Marginal loans are those loans in which people pledge their shares that they have owned against the bank which will further increase their purchasing power. Every “A” class commercial bank can provide marginal loans for a period of one year after making consideration of the following:

  1. Share pledge conformation in the name of bank.
  2. Share pledge deed in the name of bank.

Process for valuation of share

Once an individual applies for marginal lending, Banks will evaluate the shares to calculate maximum amount which can be disbursed against the pledge share. The amount is calculated in accordance with the method prescribed in Directive issued by Nepal Rastra Bank.

  • The average price of 180 days provided by Securities Board of Nepal or latest (Current) price whichever is low.
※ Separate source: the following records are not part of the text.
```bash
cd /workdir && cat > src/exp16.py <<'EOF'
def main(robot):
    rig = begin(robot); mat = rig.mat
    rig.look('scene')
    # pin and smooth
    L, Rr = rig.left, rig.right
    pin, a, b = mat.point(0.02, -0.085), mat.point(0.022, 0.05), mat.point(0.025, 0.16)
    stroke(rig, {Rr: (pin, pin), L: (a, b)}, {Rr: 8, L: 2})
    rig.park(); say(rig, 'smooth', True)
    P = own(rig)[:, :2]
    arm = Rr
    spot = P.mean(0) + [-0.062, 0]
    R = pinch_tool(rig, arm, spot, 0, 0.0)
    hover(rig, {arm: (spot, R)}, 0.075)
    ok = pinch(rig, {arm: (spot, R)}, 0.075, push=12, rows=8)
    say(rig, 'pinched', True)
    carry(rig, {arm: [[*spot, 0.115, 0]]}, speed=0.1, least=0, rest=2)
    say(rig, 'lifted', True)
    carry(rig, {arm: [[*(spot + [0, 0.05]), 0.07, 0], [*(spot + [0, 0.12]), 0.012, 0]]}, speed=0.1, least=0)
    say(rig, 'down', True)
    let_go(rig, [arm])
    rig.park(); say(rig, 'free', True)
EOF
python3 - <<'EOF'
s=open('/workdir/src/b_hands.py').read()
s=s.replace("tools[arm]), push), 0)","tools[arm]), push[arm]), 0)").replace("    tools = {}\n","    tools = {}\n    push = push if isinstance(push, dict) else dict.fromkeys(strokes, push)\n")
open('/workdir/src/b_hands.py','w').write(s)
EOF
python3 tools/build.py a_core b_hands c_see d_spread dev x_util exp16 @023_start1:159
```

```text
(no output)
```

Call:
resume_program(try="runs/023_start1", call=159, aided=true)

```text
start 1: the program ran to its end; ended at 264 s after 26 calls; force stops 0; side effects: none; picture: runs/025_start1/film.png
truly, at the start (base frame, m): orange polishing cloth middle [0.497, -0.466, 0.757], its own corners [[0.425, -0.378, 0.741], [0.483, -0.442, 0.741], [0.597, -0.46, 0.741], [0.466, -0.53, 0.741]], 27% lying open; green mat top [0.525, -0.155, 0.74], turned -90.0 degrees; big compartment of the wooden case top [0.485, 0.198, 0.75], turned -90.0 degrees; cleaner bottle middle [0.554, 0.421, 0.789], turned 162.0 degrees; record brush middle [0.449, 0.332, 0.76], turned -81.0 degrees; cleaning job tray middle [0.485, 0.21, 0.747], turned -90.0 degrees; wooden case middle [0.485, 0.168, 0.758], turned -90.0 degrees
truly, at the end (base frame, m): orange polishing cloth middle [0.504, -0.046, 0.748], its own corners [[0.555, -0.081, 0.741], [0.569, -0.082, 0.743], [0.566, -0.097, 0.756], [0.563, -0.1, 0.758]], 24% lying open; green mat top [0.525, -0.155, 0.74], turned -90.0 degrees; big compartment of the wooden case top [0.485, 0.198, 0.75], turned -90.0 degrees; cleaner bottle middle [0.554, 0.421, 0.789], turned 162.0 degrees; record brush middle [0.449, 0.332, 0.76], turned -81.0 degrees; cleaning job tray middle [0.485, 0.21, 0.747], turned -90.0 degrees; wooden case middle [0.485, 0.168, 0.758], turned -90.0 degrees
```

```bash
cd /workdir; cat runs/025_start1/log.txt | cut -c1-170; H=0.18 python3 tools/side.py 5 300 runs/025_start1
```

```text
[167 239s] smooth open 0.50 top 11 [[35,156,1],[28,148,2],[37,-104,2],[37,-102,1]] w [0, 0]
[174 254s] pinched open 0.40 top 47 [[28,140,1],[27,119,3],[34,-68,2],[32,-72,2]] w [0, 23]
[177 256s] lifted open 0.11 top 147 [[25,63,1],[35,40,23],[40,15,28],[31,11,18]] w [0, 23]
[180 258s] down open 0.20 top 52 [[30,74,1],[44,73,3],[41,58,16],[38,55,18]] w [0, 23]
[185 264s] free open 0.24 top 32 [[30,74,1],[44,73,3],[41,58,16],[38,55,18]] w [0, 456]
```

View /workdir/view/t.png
The bank can provide up to 50% of the calculated amount.

Applicable laws and regulations

  • Securities Act 2063.
  • Bank and Financial Intuition 2073.
  • Civil Code 2074.
  • Company Act 2063.
  • Asset(Money)Laundering Prevention Act 2008.
  • Securities Listing & Trading Regulation 2075.
  • Through an act to be treated as a quasi-tort under the law.
  • Stock Exchange Operation Regulation 2064.

Note: This write-up should not be considered as an expert legal opinion. This has been drafted only for the purpose of general understanding of the subject matter.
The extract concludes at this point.